Psychological Toll Of Verbal Abuse Can Be Long-term

02:04 PM Mar 01, 2025 | Tina Choudhury

 

Verbal abuse is not limited to marriages or romantic relationships—it exists in families, friendships, and workplaces. Often, the victims do not even realise they are being abused until the emotional damage is overwhelming.

Victims of verbal abuse must first acknowledge that what they are going through is not normal. Seeking therapy, confiding in a trusted friend, and setting firm boundaries are crucial steps toward healing. 

The words came like knives, sharp, relentless, cutting deeper than any slap or punch ever could. They weren’t bruises on the skin but wounds on the soul. She stood in her own home, feeling like a stranger, her heart pounding as her partner hurled insults at her again.

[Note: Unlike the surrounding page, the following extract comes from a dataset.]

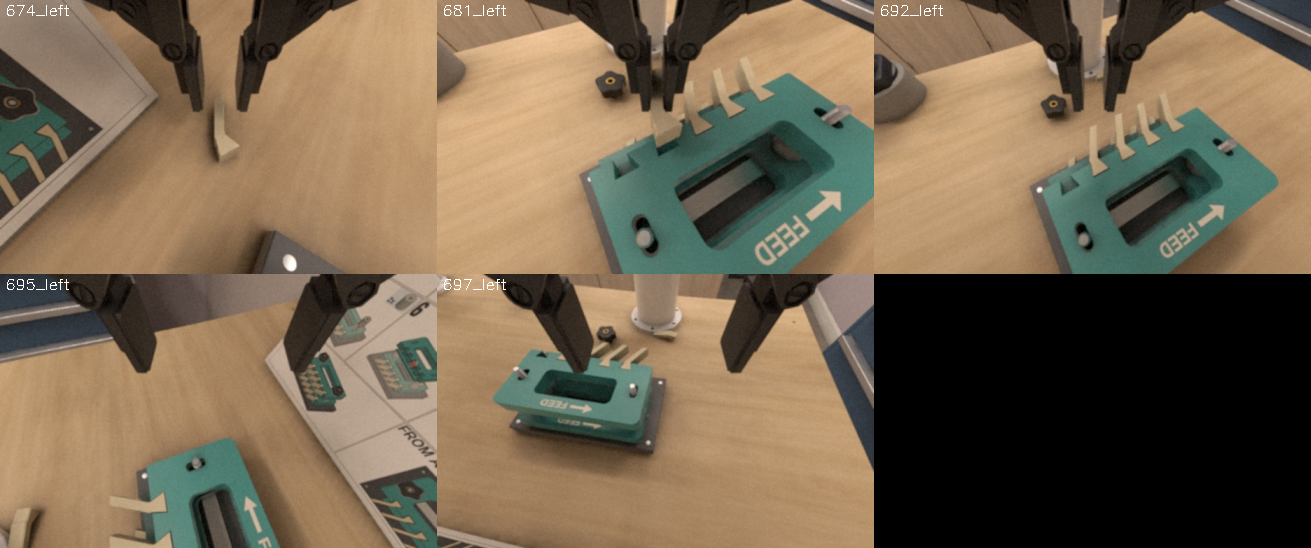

"Useless. Good for nothing. You will never survive without me."

At first, she brushed it off. Then, she began believing it.

In another part of the city, a young woman in love felt trapped in a relationship that slowly drained her. It wasn’t the yelling—it was the whispers, the mockery, the constant reminders that she wasn’t enough.

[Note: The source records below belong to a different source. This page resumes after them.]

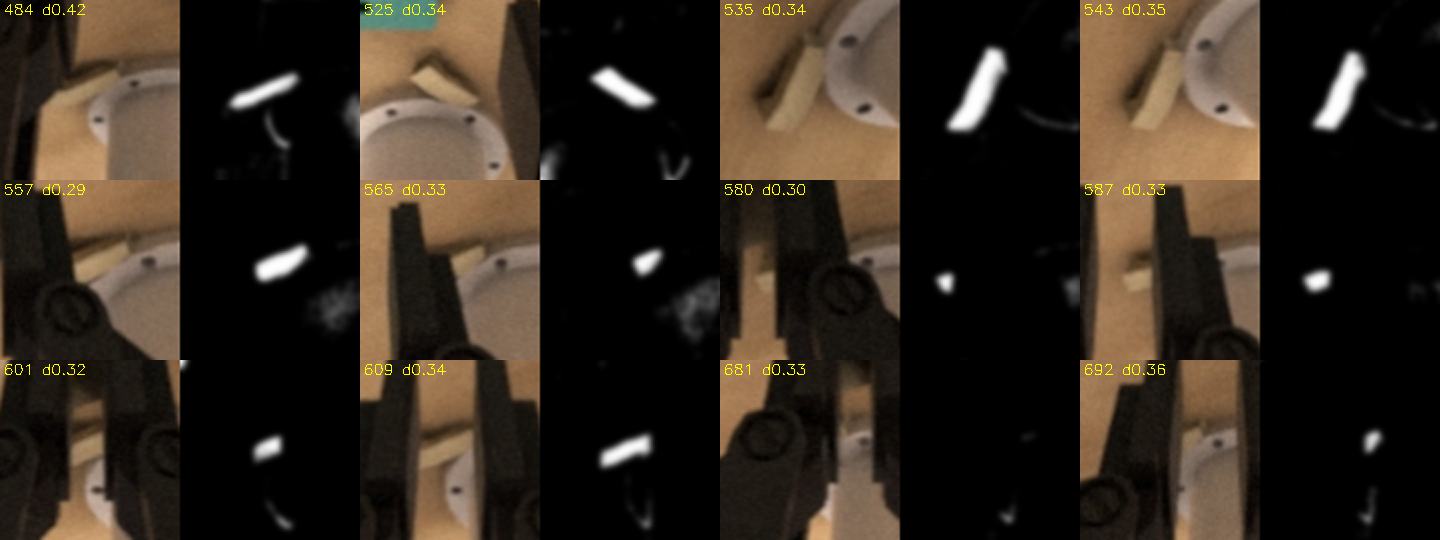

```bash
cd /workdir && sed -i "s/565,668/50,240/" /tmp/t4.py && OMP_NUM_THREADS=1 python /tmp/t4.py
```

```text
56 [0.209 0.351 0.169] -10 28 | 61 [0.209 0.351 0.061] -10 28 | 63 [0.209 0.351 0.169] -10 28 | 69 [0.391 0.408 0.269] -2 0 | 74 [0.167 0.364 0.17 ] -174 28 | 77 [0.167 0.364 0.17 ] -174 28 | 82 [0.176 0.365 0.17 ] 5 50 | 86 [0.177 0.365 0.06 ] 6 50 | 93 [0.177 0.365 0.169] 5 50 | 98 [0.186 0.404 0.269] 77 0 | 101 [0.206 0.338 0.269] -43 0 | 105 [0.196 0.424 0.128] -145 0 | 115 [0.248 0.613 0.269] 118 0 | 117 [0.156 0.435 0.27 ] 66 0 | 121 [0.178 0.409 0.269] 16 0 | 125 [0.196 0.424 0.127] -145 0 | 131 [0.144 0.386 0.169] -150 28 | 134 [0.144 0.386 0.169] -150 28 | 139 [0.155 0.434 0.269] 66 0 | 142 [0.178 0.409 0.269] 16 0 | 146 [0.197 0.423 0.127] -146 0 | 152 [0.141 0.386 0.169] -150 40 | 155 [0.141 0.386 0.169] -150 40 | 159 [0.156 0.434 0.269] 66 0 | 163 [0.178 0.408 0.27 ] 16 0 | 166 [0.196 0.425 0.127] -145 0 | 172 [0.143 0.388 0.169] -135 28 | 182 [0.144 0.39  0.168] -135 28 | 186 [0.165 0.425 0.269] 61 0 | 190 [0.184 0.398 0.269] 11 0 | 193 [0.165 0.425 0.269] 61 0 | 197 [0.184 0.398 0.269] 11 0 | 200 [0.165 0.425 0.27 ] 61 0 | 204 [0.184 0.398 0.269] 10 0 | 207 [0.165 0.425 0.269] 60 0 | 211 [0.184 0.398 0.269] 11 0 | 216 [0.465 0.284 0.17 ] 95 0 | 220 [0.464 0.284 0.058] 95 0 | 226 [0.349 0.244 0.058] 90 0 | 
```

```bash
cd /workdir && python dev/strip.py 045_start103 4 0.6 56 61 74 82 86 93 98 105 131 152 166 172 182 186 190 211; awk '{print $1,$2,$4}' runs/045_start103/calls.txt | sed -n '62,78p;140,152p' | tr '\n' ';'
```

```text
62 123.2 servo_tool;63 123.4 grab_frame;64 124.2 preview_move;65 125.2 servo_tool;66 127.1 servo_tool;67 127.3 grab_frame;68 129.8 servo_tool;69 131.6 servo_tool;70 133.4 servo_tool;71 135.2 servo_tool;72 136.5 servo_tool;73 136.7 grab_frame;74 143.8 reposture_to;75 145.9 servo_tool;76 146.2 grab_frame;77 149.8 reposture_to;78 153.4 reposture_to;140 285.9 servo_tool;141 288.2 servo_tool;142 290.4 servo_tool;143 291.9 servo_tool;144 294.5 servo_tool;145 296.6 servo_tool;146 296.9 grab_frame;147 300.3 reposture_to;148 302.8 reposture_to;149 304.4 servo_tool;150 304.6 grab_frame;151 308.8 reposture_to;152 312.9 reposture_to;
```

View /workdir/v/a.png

"You are too needy. Too sensitive. Too much."

And across town, a man sat silently as his wife insulted him in front of friends. He laughed along, pretending it did not hurt. Society told him that men don’t get abused.

"Take it like a man."

Verbal abuse is silent. It leaves no visible scars but suffocates its victims, breaking them from the inside. It happens in marriages, relationships, homes, and workplaces—yet, it is ignored, dismissed, and even normalised. But for those who endure it, the damage is real, lasting, and often life-altering.

This is their story.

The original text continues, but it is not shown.